Porque tal aconteceu ao longo de muitos anos, é natural que qualquer tentativa de introduzir uma cultura de avaliação suscite resistências, não encontre adeptos e tenha até dificuldade em instalar-se por falta de competências necessárias para que a avaliação possa ser feita com o rigor desejado.Quando a cultura de avaliação chegou às Universidades, na década de 90, também não foi recebida com aplausos, pese embora a carreira académica dos docentes ter sempre dependido de uma avaliação feita por pares. A resistência fez-se especialmente notar quanto à realização de inquéritos aos alunos sobre a prestação dos respectivos professores. Mas progressivamente as práticas de avaliação foram sendo absorvidas e comprovou-se até que os alunos raramente penalizam os professores mais exigentes, bem melhor cotados do que os mais faltosos. O mesmo aconteceu aos centros de investigação, neste caso avaliados por maioria de investigadores estrangeiros, exigindo dos Centros um elevado esforço de organização e passando os resultados a condicionar o financiamento para os anos seguintes.

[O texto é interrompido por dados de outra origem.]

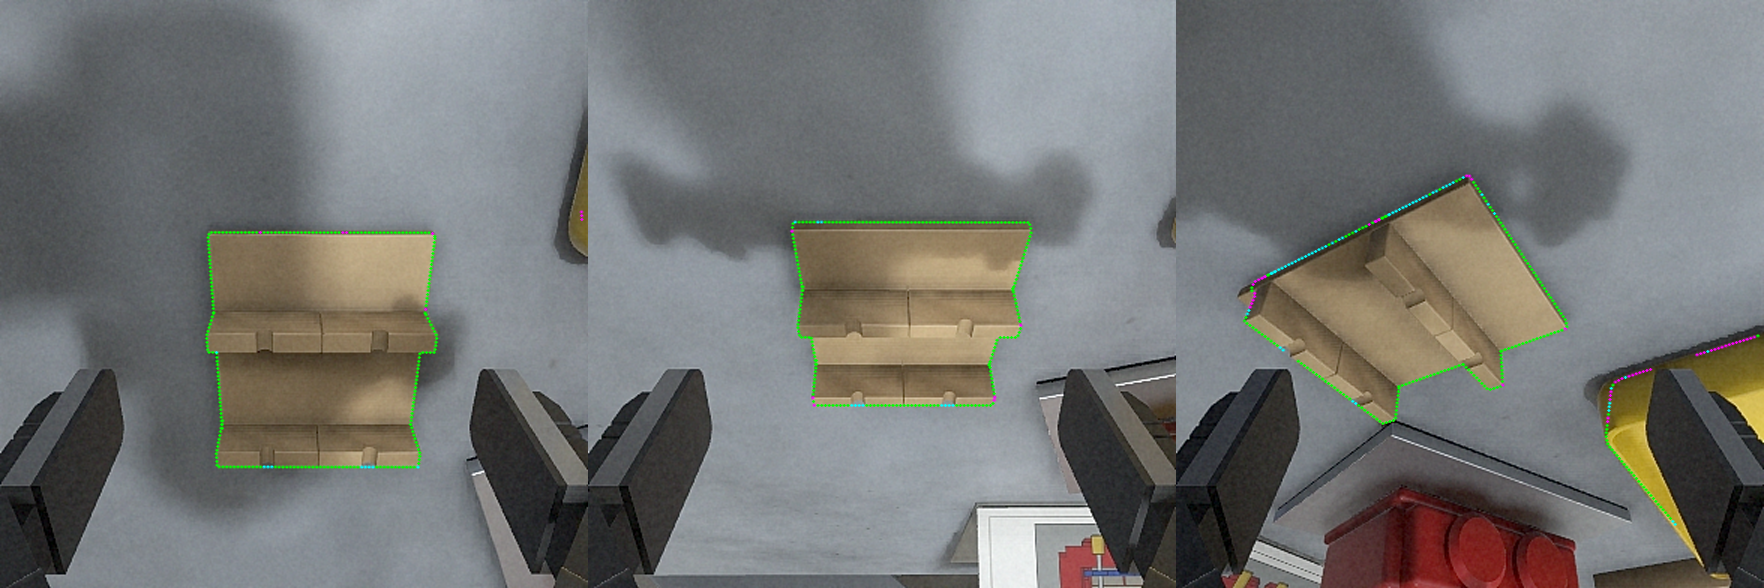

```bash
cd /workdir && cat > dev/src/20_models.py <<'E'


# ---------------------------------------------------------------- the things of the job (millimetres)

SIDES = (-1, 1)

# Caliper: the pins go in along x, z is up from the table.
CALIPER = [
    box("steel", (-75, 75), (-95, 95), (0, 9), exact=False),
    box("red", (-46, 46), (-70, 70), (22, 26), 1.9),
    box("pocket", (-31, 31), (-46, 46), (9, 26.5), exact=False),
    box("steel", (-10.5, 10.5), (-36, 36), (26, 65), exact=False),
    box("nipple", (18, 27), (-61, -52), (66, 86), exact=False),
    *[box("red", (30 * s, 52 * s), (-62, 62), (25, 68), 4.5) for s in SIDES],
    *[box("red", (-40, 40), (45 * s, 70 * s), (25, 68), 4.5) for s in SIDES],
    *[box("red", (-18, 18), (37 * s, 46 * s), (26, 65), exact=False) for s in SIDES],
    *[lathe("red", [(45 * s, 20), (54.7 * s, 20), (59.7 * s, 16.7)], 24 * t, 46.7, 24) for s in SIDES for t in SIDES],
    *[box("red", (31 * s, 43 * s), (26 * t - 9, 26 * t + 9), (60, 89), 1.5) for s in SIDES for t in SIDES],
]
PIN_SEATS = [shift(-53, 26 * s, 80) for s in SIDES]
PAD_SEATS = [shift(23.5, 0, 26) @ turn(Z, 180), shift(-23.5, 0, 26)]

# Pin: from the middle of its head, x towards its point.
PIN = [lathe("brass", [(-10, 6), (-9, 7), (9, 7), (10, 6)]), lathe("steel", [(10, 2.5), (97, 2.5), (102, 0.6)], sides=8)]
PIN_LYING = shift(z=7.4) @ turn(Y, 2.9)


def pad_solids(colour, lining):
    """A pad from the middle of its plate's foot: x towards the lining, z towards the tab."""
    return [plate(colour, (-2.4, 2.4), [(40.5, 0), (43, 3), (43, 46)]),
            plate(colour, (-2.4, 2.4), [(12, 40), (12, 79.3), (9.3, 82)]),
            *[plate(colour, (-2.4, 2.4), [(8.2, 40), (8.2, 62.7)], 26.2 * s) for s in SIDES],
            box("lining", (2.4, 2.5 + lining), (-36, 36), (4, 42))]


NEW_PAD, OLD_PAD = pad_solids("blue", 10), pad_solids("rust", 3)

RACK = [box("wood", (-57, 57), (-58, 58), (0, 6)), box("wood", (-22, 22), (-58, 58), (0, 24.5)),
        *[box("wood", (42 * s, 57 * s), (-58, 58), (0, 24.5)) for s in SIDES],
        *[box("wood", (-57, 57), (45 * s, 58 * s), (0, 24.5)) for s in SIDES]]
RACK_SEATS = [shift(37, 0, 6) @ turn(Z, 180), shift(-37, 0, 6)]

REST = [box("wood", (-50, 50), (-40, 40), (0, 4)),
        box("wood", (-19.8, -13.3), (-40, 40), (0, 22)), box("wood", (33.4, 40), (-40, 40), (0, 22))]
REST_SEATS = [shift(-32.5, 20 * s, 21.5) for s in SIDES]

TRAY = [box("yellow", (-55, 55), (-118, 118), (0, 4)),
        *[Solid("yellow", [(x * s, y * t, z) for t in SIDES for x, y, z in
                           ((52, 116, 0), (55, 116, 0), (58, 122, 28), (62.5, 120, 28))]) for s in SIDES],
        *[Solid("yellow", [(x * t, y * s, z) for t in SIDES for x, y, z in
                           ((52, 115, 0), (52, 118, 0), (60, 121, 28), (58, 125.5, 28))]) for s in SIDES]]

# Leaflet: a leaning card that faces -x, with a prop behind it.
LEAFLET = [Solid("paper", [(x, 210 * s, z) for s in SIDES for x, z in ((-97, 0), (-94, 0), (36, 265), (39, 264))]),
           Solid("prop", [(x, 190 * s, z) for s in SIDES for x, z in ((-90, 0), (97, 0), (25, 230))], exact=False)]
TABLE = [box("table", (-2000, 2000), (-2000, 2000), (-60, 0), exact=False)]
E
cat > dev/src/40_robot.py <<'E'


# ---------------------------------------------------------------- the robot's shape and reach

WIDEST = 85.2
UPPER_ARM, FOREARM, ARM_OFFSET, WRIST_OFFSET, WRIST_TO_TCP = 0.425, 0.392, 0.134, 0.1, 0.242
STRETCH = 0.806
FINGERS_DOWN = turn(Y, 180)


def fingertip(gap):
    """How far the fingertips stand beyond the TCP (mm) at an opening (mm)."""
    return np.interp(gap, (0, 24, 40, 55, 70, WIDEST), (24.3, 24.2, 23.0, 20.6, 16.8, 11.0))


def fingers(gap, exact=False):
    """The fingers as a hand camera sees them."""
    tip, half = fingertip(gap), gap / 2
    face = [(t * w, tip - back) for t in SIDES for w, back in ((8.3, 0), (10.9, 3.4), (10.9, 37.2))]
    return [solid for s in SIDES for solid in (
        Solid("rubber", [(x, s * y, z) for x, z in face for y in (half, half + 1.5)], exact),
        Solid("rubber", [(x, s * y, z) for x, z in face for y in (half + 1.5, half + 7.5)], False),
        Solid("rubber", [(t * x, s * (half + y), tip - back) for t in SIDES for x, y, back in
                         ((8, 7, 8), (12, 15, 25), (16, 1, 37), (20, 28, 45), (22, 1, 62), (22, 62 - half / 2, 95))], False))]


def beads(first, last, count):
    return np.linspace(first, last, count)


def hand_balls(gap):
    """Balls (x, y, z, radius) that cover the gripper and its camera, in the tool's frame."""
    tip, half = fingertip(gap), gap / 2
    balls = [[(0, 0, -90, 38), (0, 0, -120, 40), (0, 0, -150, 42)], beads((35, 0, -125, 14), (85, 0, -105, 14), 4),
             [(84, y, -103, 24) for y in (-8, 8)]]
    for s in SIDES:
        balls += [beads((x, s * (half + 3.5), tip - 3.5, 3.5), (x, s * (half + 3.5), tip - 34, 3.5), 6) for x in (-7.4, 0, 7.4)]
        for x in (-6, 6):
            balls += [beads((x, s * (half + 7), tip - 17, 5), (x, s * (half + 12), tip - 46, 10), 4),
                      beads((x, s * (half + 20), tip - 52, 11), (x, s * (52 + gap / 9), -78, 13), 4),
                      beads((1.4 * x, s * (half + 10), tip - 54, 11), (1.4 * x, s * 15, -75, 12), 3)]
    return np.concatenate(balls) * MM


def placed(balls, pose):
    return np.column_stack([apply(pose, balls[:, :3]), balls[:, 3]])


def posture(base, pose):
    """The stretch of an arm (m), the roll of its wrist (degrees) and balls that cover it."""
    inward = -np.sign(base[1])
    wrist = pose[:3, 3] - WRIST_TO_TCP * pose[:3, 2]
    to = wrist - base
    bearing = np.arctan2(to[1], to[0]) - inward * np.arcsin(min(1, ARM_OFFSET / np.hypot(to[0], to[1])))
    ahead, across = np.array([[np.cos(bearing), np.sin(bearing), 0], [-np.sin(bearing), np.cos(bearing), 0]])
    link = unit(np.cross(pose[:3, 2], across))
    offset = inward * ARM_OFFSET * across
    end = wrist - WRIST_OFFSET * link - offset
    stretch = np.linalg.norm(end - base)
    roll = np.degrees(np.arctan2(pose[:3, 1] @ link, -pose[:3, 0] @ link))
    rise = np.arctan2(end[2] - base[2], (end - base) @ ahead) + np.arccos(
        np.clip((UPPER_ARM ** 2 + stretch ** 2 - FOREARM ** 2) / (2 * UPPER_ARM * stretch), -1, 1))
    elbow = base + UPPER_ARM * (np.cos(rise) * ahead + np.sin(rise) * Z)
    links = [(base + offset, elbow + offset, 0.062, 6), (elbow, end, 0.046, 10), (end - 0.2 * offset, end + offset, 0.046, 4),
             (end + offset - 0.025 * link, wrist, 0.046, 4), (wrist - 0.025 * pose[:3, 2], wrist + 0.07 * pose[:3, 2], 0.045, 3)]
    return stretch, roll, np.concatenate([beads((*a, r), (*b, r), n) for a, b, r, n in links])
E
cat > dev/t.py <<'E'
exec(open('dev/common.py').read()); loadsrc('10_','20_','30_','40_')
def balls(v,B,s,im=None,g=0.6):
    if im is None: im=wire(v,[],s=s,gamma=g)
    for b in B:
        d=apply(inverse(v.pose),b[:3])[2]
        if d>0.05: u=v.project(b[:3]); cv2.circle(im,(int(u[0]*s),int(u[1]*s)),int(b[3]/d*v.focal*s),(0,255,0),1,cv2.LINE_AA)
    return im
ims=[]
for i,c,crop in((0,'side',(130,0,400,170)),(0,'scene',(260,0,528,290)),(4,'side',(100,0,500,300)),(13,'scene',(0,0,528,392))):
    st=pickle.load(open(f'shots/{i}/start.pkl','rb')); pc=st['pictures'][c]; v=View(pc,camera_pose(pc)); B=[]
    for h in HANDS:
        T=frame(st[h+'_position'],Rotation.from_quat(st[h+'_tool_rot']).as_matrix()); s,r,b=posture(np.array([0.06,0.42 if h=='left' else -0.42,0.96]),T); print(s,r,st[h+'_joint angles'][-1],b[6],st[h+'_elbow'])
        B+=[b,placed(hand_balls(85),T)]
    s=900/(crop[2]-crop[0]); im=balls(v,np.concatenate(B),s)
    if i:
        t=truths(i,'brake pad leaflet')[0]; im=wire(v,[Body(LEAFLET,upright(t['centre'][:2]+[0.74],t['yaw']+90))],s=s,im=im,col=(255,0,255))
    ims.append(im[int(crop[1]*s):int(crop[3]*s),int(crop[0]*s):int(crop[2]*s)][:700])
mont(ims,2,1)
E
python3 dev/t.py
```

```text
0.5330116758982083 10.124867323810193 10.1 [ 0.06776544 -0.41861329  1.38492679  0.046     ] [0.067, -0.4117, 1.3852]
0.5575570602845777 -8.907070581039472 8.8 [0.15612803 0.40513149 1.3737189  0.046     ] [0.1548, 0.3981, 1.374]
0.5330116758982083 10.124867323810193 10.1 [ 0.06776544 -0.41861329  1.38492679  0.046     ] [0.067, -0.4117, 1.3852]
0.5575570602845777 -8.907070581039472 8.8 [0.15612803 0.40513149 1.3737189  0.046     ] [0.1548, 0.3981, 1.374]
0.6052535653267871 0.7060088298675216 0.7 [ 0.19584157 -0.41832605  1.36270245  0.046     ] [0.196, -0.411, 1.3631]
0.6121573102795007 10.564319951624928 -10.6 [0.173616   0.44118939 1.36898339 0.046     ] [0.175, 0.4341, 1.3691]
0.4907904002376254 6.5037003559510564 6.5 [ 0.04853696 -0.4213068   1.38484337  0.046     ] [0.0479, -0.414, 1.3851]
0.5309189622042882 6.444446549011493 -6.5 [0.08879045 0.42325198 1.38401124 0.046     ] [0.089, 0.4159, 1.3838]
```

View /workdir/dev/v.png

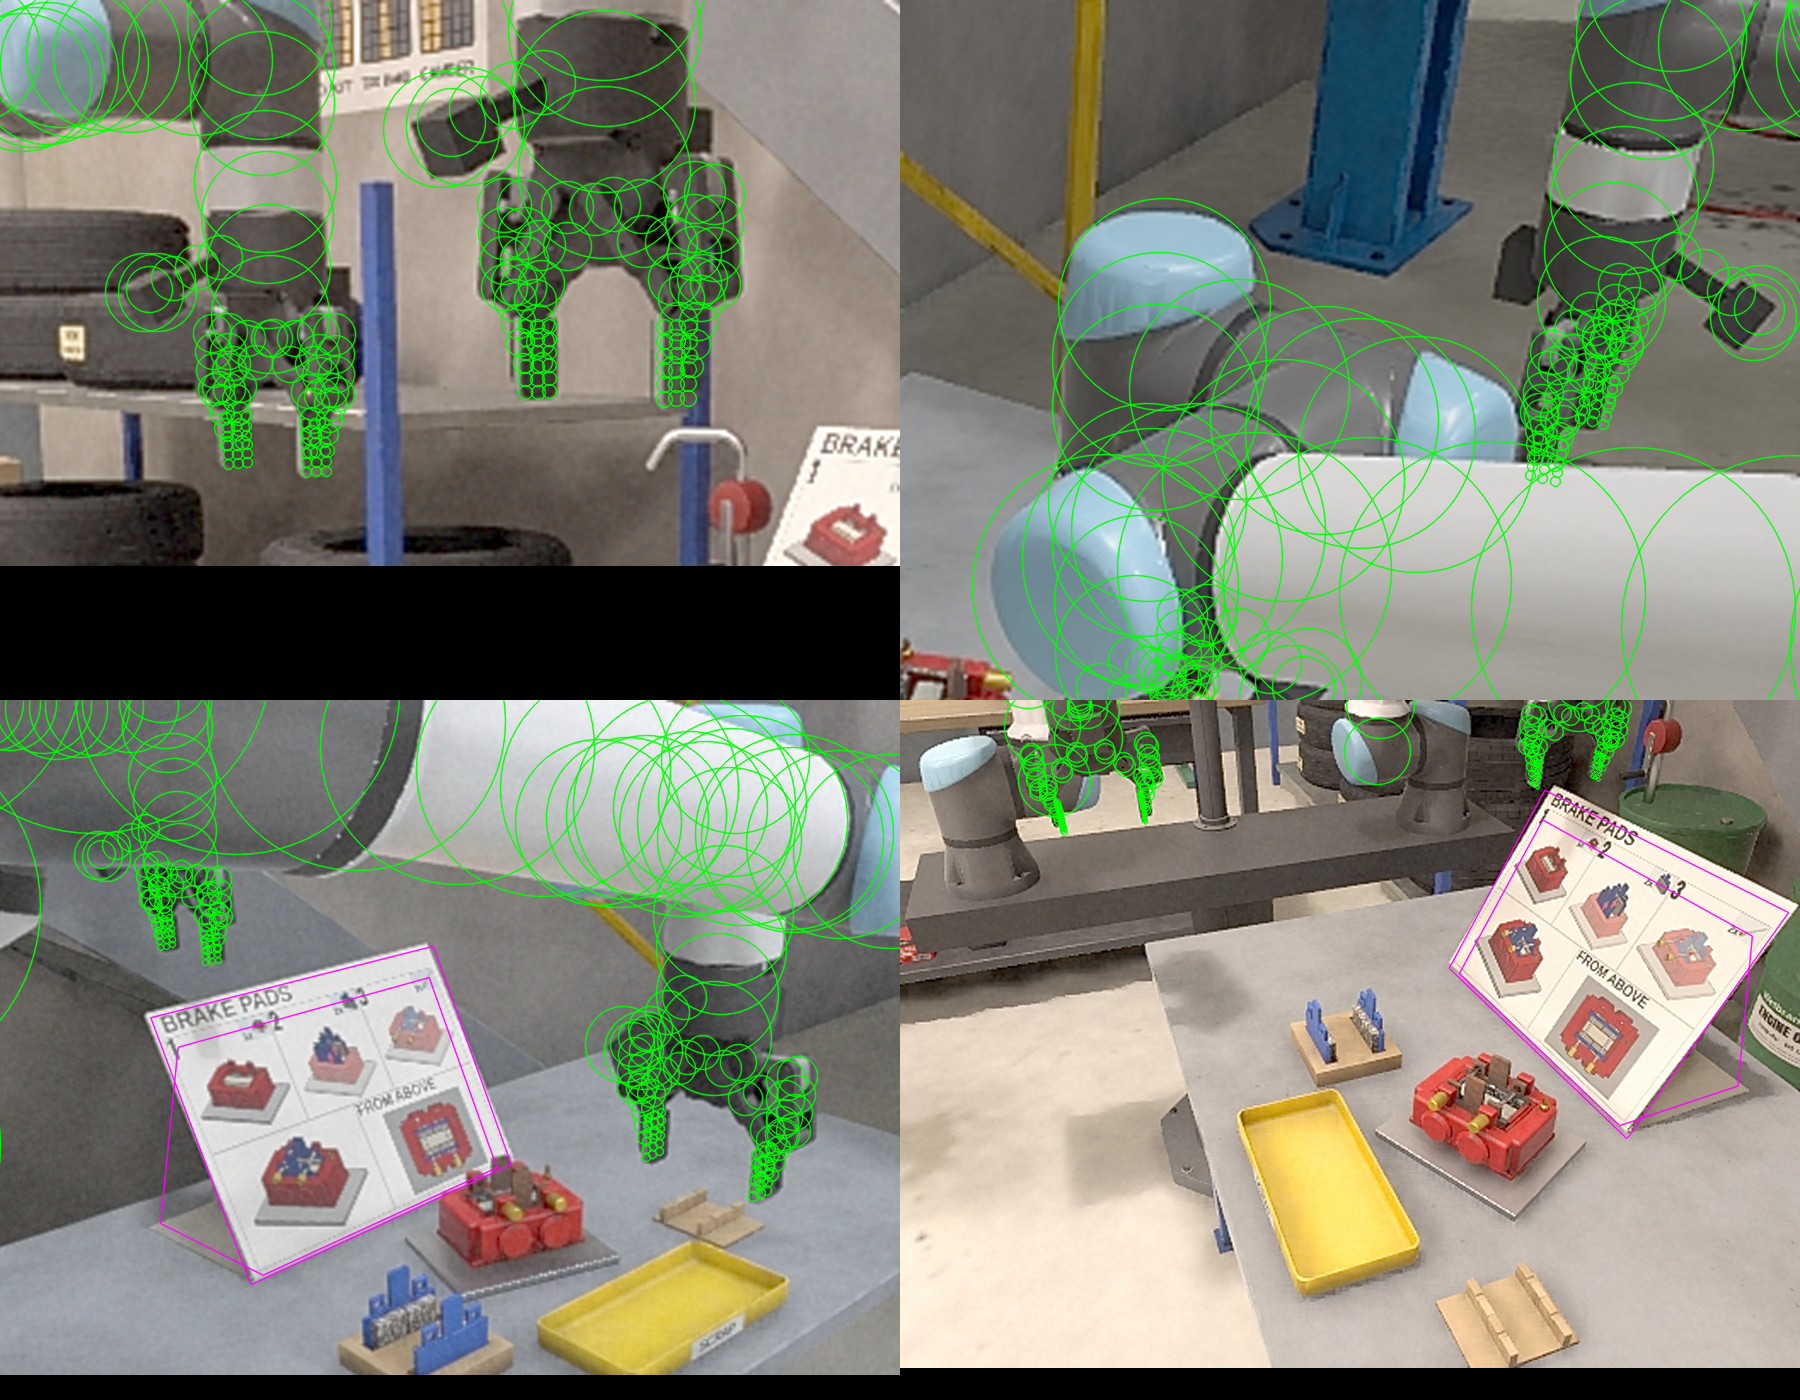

Alguns dirão que ainda hoje qualquer destes sistemas está longe de ser perfeito. Com certeza. Mas será que existe um sistema perfeito de avaliação, totalmente objectivo, por exemplo?É de esperar que as dificuldades sejam mais visíveis e as resistências mais sonoras quando se trata de instituir sistemas de avaliação de pessoas, do que quando se trata de avaliar instituições. Mas a raiz dessa dificuldade é idêntica nos dois casos: um país com poucos hábitos de competição, que viveu muitos anos orgulhosamente só e pensou que poderia sobreviver eternamente assim. Convivendo com desperdício, maus resultados, ineficiências. Esperando que a qualidade surgisse por acaso, de esforços individuais notáveis que sempre despontam aqui e acolá, sem necessidade de organizadamente fazer algo por ela.Uma parte importante do sector privado (empresários e trabalhadores), que também passou por essa fase, aprendeu à sua custa que o mundo tinha mudado. E que as suas organizações deviam mudar também. É por isso que alguns dos aspectos mais contestados na avaliação dos funcionários públicos são hoje rotinas com que se convive regularmente nas empresas.Mas a seu lado o sector público permaneceu quase incólume. Como se o que mudava no mundo não lhe dissesse respeito.



Porém, a competitividade e a própria sobrevivência dos países também depende actualmente da capacidade do respectivo sector público reduzir burocracia, aumentar a sua eficiência, ajudar a melhorar as qualificações. Isso faz com que ninguém possa eximir-se a esse esforço de maior exigência e rigor, seja qual for a sua posição no mercado de trabalho.Obviamente, a falta de cultura de avaliação não é a causa de todas as nossas desgraças, nem a sua introdução um remédio salvador. Não é mãe de todas reformas das nossas instituições públicas. É apenas um aspecto importante delas. Pode ser adiada? Pode, claro. Um, dois , três, vinte anos, a vida toda. Podemos adiar o país todo. Com o risco de quando dermos conta ele já não existir."

2 comentários:

maria disse...

Pois a senhora tem toda a razão.Tem que haver avaliação, não só das pessoas mas das medidas legislativas que vão sendo tomadas. O que tem acontecido na educação, por exemplo, é que a toda a hora vem uma nova disposição sem que a que vai ser substituída seja avaliada. Ou seja onde estava o mal da anterior, nós até podemos saber mas não é dito.

José Matias disse...

Estou absolutamente de acordo com isso (ver a nota de hoje). Como estou de acordo com a necessidade de passar as soluções por fases de experimentação e por aí adiante...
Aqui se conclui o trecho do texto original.